Jul 20, 2014 - Hiking Dude
@miki - I've been trying out a new product called ArmaSkin.  They are a very interesting kind of sock that guaranteed to prevent blisters.  Over the past week using them, I've not gotten any blisters.  See Armaskin.com.
Aug 03, 2014 - Mac clarke
Hi..We hike daily to prepare with pack for 75 km hike at West Coast trail, B.C. I continue to get sore toes (underneath) when it is hot. I have great boots, proper socks, enough room in boots, ultra light packing and when temperatures get hotter my under toes ache terribly. Only when I take my boot off and cool them, does the pain go away. Do you know any other tricks to prevent the ache?

Thank you very much..

Aug 07, 2014 - Carol
Hi - I have been hiking for years but a couple of years ago had a bunion sorted on my right foot.  Now i have problems with my left toes - the underneath of the toes get blisters and hurt - I try to protect them with gel tubing but still they hurt although no blister - what else can I do?   Thank you
Aug 07, 2014 - Hiking Dude
@Mac and Carol - If your feet are in pain and you are going to continue hiking, then you should ask a doctor for help.  Supportive shoes, comfortable socks, extra supportive shoe liner pads, walking slower, carrying less weight, and walking shorter distances are all things that may help, but podiatrists are experts on foot problems.
Aug 10, 2014 - Carol
Many thanks for your help
Aug 18, 2014 - Christine Jones
Hi, just back from a 2 week walking holiday in North Wales, and I have quite a few blisters. Wearing my usual Boots, good walking socks, plenty of talc on my feet, and always take them off when we stop for something to eat. 2 large blisters on on foot, after 1 walk of 7 miles, and 2 blisters on other foot also after another 6 mile walk. Any help, would be very grateful. Thanks
Aug 21, 2014 - Hiking Dude
@Christine - Blisters are pretty simple.  That area of tissue is being repeated impacted or rubbed and it is not used to the abuse.  
Doing shorter walks, in the same shoes you plan to wear on a longer walk and carrying the same load, to get your feet used to the impact is the best thing to do to prevent blisters.

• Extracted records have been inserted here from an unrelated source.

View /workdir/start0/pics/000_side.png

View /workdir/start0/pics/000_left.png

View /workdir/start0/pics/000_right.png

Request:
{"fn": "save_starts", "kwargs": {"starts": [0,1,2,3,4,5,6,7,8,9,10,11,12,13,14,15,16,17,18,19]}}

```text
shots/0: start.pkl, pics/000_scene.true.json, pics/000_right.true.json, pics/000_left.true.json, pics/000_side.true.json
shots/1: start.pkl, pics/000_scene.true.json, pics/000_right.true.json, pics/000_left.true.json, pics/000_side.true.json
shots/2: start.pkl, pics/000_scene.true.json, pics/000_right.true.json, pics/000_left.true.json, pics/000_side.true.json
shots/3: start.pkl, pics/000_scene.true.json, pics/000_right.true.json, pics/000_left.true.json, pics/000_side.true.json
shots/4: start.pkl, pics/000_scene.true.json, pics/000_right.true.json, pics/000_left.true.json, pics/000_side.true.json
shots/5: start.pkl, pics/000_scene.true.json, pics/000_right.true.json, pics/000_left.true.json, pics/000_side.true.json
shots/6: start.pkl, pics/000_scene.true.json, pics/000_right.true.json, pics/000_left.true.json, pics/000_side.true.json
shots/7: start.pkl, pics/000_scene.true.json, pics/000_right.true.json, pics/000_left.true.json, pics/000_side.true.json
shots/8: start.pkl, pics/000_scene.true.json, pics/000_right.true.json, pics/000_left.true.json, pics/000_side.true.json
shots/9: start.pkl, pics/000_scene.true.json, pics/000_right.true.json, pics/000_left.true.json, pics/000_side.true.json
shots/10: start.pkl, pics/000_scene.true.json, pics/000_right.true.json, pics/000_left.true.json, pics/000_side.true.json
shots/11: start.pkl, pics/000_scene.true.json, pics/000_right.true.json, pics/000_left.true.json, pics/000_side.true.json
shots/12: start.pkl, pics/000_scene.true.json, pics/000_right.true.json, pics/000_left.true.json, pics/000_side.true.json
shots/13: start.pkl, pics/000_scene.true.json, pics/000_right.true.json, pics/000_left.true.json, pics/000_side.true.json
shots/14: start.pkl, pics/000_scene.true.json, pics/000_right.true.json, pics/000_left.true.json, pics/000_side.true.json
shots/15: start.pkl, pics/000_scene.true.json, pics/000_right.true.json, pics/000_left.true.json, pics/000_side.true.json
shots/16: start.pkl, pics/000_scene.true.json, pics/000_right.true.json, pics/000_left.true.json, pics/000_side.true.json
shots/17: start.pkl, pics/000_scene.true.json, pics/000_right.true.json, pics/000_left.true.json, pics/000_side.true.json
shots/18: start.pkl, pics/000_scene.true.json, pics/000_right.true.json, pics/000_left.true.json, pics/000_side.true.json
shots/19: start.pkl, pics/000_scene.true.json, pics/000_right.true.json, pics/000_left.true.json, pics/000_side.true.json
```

Sounds to me like the second foot got blisters because you were favoring the first blistered foot which caused more wear on the second.  One small problem often grows to more problems in that way.
Sep 04, 2014 - Peter
I like walking on a tread mill machine at our gym I suffer with soft heel and all the bottom.is there such a thing outhier as a jelly sock or something that will stop this getting so painful
Sep 04, 2014 - Hiking Dude
@Peter - There are lots of products available to help with foot pain.  My first stop would be my doctor to hear what s/he has to offer.  Or, search online.  But, I've been fortunate to never have need of them yet so I can offer no personal recommendations.
Sep 05, 2014 - doghiker
Many good suggestions in the preceding comments--have tried many of these myself. I suggest the book "Fixing your Feet" by John Vonhof, multiple editions, for an exhaustive illustrated reference on both preventing and treating blisters.  Found a few excellent tips in there that I had not tried before; still occasionally get foot blisters, but not as often and not as severe.  
Sep 08, 2014 - Bruce P
I am a cyclist that had surgery and am limited to walking for about 3 weeks. I had old running shoes and began walking up to 6 miles/day. I developed a blister below the ball of my big toe (one foot on the instep side).
 Bought new shoes, running socks and 2nd skin blister pads.  Should I leave the blister pads on my skin as the best healing solution   for many days or do something else... walked today and hurt again ,,,,the pad is stuck pretty well to the blister area...I think the blister broke on its own yesterday before I put the pad on
 
Sep 13, 2014 - Rick Collier
Checked out Armaskin website and am very interested, but does anyone on here have experience with them? I have narrow, low volume feet, good boots, good socks and still get heel blisters on one foot. Hiking Dude, how do rate Armaskin liner socks given your use since your post in July? Thanks!